E.J. Dionne Jr. on the Va., N.J. governors' races
Memo to Democrats: You will be defined by President Obama whether you like it or not, so you might as well embrace him for the benefits he can bring you.
Memo to Republicans: Talk a right-wing game in your ideological magazines and at your tea parties if that makes you happy. But to win elections, your candidates had better look like middle-of-the-road problem-solvers.
Those are the two outstanding lessons from the campaigns for Tuesday's governors' races in New Jersey and Virginia. Both parties would be smart to apply them in 2010.
In Virginia, Democrat R. Creigh Deeds is running well behind Republican Bob McDonnell, in part because the Deeds and Obama camps developed a profoundly dysfunctional relationship that they are only now setting right. As a result, too many of Obama's 2008 voters are disengaged, threatening Virginia Democrats all the way down the ballot. Deeds's long-shot hope is that Obama's last-minute efforts will finally turn on the president's legions.

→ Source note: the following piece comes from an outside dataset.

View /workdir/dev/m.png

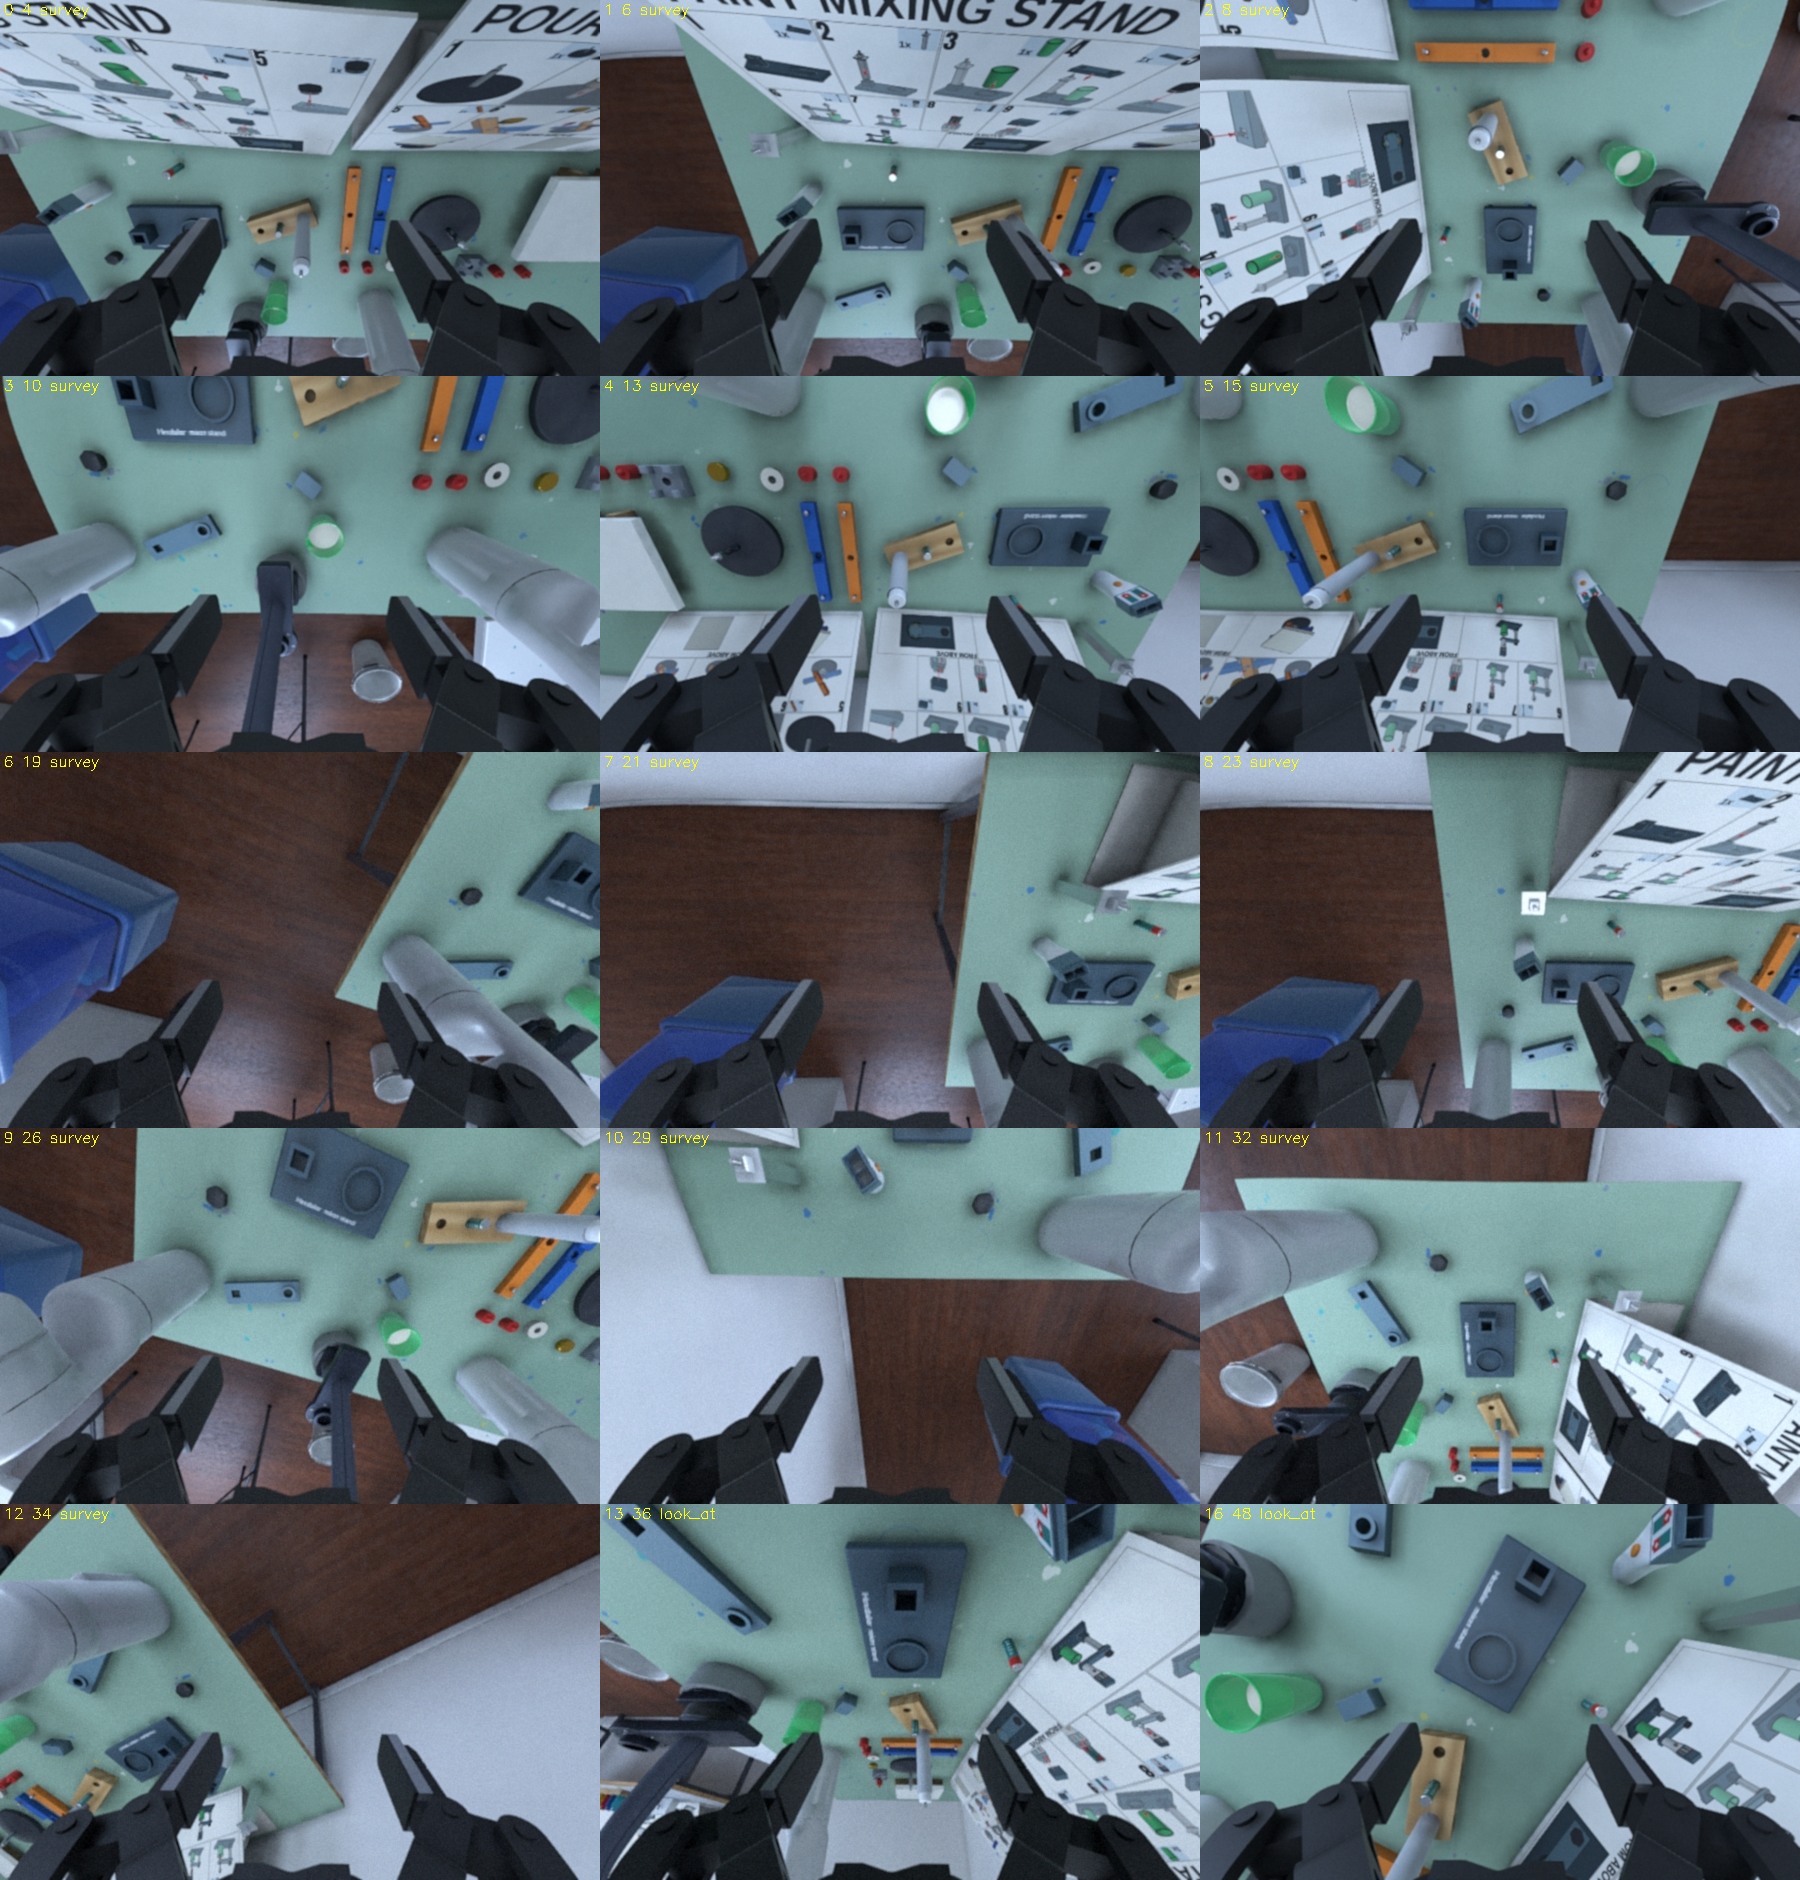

In New Jersey, by contrast, incumbent Gov. Jon Corzine has hugged Obama as hard as he could, and the election has been moving his way. In a revealing tribute to Obama's Jersey popularity, Corzine's Republican opponent, Chris Christie, used his own Web site to post a video of Obama talking about change, the idea being that Christie is the change candidate this time.
For Republicans, Virginia teaches that a candidate with a right-wing past does best by playing down ideology in favor of appeals rooted in the practical: employment, schools and transportation.
McDonnell, whose roots are in Pat Robertson-style social conservatism, is running ahead -- by 11 points, according to this week's Post poll -- not only because he is rallying his base but also because he is cutting into past Democratic strength in Northern Virginia's exurbs.
McDonnell's success so far wins this backhanded compliment from Mo Elleithee, a leading Deeds strategist: "Bob McDonnell's campaign has been smart in that he's focused on the issues most Virginians care about, jobs and the economy, despite the fact that he has not focused on those issues for his entire career." Republicans who long to build a "center-right" majority should note that McDonnell has kept his eyes on the "center."
He got help when Deeds's campaign was thrown off course by a drop in Obama's Virginia approval numbers during the summer. Hoping to do better in the Virginia countryside than Democrats typically do, Deeds, from rural Bath County, worried that too close a link to the president would turn off more conservative voters.
Deeds never openly broke with Obama, but he equivocated. The distancing has done Deeds little good in Republican parts of the state, yet has depressed his support with the sorts of voters who gave Obama his 53-46 percent victory in Virginia last year.
The Obama camp compounded the problem by leaking a story to The Post in which presidential aides complained about the weakness of Deeds's campaign. Obama, who was described as unhappy with the leak, tried to repair the damage with a rousing rally on Tuesday in Norfolk, where he urged his supporters to turn out for Deeds. But he acknowledged that "the polls don't look the way we want them to" because "folks are just kind of staying home."
Corzine, by contrast, has willingly made himself a surrogate candidate for Obama. The governor's strategists have used the president in every way possible, his Web site boasting of Obama as "a partner in the White House." For his part, Obama has thrown himself enthusiastically behind Corzine and will make his third campaign appearance in New Jersey on Sunday.
The Obama camp sensed early that Corzine could overcome his own unpopularity with a fierce, well-financed campaign challenging Christie's integrity -- and with the help of a third-party candidate, Chris Daggett. According to a Quinnipiac poll released Wednesday, Daggett is drawing roughly three votes from Christie for every two he is taking from Corzine. The poll gave Corzine, who has trailed for much of the year, a lead of 43 percent to 38 percent.
Other polls suggest a tighter race, but the trajectory in both Virginia and New Jersey sends a message to many moderate congressional Democrats worried about the 2010 elections: Whatever problems Obama may cause them, they almost certainly can't win without him. For their part, Republicans can make a race of it next year only if they realize that being angry and negative plays well on cable television but not at the polls.